第901話 雨以外は気楽な初日だった。的なお話
朝……なのか?
朝なんだろう。
朝か……。
なんだろう?
今日の為に早めに休むはずだったのに何故かまだ疲労感があるよ……。
不思議だな〜、今日から馬車での移動になるのに。
はぁ……。
それに、この惨状、どうしよう?
メイドさんに任せるのは申し訳ないし、やっぱり前みたいに自分達で軽く処理しておいたほうがいいよな?
朝から疲れる……。
みんなを起こして処理をしてから朝食へ。
無駄に疲れたからせめて食事くらいはしっかりととっておこう。
普段はあまりしないがお代わりを少々。
そうして朝食を終えるタイミングでリゼットさんがお昼用にとお弁当を作って来てくれた。
これはありがたい。
ちゃんと人数分あるし、素直に感謝だ。
お礼も忘れずに。
準備を終えいざカインへ、と屋敷を出た所で空から雨がポツリポツリと。
最初はポツリポツリとだったが、次第に強さを増していく。
「雨だね。どうする? 私としては今日も泊まってくれてもいいんだけど。」
「いや、行きますよ。時間的余裕もあまりありませんし、出来るだけ距離を稼いでおきたいですから。まあ、それでも雨ですからね。休憩は多めにするつもりです。」
アルバ達を濡らし続けるのがいいのか悪いのか分からないが、体を冷やすのはあまりよくは無いだろう。
多分。
休む時は火を焚いてあったまれるようにした方がいいかもな。
「それがいいよ。」
「所で、仕事の方はいいんですか?」
「あ、あんまり良くはないけど、見送りは大事だから……。」
……後でエリーナさんに怒られそうだな。
「それじゃ、行って来ます。」
「うん、行ってらっしゃい。」
「2人も、風邪とか引かないよう気をつけて。」
「それはレントさんもっすよ。」
「お身体には気をつけて。」
3人に……一時の別れの挨拶をする。
後ろにメイドさん達にハラルドさん他若い執事っぽい人とかが並んでるけど、メインは3人だから3人なのだ。

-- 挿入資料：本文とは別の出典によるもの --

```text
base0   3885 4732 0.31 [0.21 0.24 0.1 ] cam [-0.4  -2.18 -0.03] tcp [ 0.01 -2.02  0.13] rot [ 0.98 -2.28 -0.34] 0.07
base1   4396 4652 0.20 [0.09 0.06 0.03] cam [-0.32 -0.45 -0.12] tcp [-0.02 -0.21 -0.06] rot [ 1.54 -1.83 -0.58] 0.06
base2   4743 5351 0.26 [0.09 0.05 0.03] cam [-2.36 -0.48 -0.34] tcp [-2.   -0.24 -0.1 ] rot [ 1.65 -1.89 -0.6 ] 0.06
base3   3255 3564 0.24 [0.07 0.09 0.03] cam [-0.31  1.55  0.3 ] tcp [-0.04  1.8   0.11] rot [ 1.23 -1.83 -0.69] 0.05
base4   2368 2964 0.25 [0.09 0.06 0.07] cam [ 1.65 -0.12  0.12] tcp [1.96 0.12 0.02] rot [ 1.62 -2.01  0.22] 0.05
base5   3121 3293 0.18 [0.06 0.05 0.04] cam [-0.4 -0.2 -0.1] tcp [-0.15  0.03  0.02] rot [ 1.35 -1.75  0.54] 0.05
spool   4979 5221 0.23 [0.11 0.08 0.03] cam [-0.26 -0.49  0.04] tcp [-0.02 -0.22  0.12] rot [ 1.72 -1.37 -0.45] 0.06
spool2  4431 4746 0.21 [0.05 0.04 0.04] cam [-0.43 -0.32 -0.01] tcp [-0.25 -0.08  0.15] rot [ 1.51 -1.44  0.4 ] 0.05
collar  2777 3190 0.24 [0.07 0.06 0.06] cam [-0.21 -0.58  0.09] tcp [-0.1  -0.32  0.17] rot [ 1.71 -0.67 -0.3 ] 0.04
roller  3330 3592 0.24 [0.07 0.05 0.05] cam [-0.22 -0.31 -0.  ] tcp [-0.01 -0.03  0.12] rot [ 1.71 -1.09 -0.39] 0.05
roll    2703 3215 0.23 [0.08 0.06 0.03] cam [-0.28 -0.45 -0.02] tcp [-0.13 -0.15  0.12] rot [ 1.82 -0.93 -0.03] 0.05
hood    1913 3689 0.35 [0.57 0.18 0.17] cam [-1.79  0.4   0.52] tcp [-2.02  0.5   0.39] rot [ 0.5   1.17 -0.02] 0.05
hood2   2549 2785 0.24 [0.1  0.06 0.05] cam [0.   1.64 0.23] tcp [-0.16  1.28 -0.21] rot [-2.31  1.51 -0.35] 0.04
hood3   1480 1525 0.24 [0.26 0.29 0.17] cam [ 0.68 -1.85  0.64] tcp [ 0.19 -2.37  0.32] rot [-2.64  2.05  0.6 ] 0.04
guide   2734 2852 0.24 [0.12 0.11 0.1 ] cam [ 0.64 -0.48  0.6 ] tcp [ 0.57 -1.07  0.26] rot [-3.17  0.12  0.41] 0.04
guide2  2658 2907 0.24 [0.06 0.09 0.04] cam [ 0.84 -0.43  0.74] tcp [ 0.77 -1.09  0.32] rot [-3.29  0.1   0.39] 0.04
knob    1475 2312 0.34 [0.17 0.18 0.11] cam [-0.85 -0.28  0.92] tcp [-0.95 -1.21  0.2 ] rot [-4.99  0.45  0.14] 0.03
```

エリュシオン邸を後にし、レイランで馬車と馬を回収してカインに向かう。
最初の御者はレイダさん。
残りのメンバーは馬車の中で待機だけど、野生の魔物や野生の盗賊が襲ってくる可能性があるのでいつでも戦闘が出来るようにしておく。
具体的には武器の携帯。
あとは楽な姿勢でいる事。
楽な姿勢って言っても、寝こけてしまうような姿勢はどうかと思うけど、これ割と重要な気がする。
座り方が悪くて足が痺れた、なんて事になってる時に盗賊が襲って来てやられました……なんて、目も当てられないよ。
というわけでそういう事がないような姿勢で待機してる。
しかし、何もない中でひたすら待機するというのも辛い。
となると、自然とこうなってくる……。
「さて、今日は何見る?」
「昨日見終わったから新しいの。」
「昨日のは戦闘が派手だったからのんびりしたのがいいです。」
気配察知持ちが3人(リリン、ユキノ、蒼井)居て、更に盗賊に気付ける悪意感知(俺)、敵の攻撃を本能的に感じることができる闘争本能(レイダさん)っていう、半数が感知系スキルを持っているというのも大きい。
周囲の存在の気配を3人が感じ取り、例え気配を消すことのできるスキルがあろうと悪意を持っている者を感じられ、悪意すらも消せるような奴が居て奇襲を仕掛けて来ようと本能的に攻撃を感じ取る事が出来るのだ。
そりゃアニメ見ようという気にもなるよ。
それにまあ、通るのは主要街道。
危険な魔物なんてそうそう現れないし、盗賊も狙いにくいはずだ。
そんなわけでアニメを見だすみんな。
俺ももちろん見るよ。
だって馬車の中って割と暇なんだもの。
移動は約半月程。
その間ずっと話すなんて難しいだろうし。
そんな中アニメという娯楽を与えられたのだ。
見ないわけがない。
途中こまめに休憩を挟みつつ順調に進んで行き、まだ雨も降っているからと早めの野営となった。
道中野生の魔物や野生の盗賊が現れる事はなかったし、雨以外は気楽な初日だった。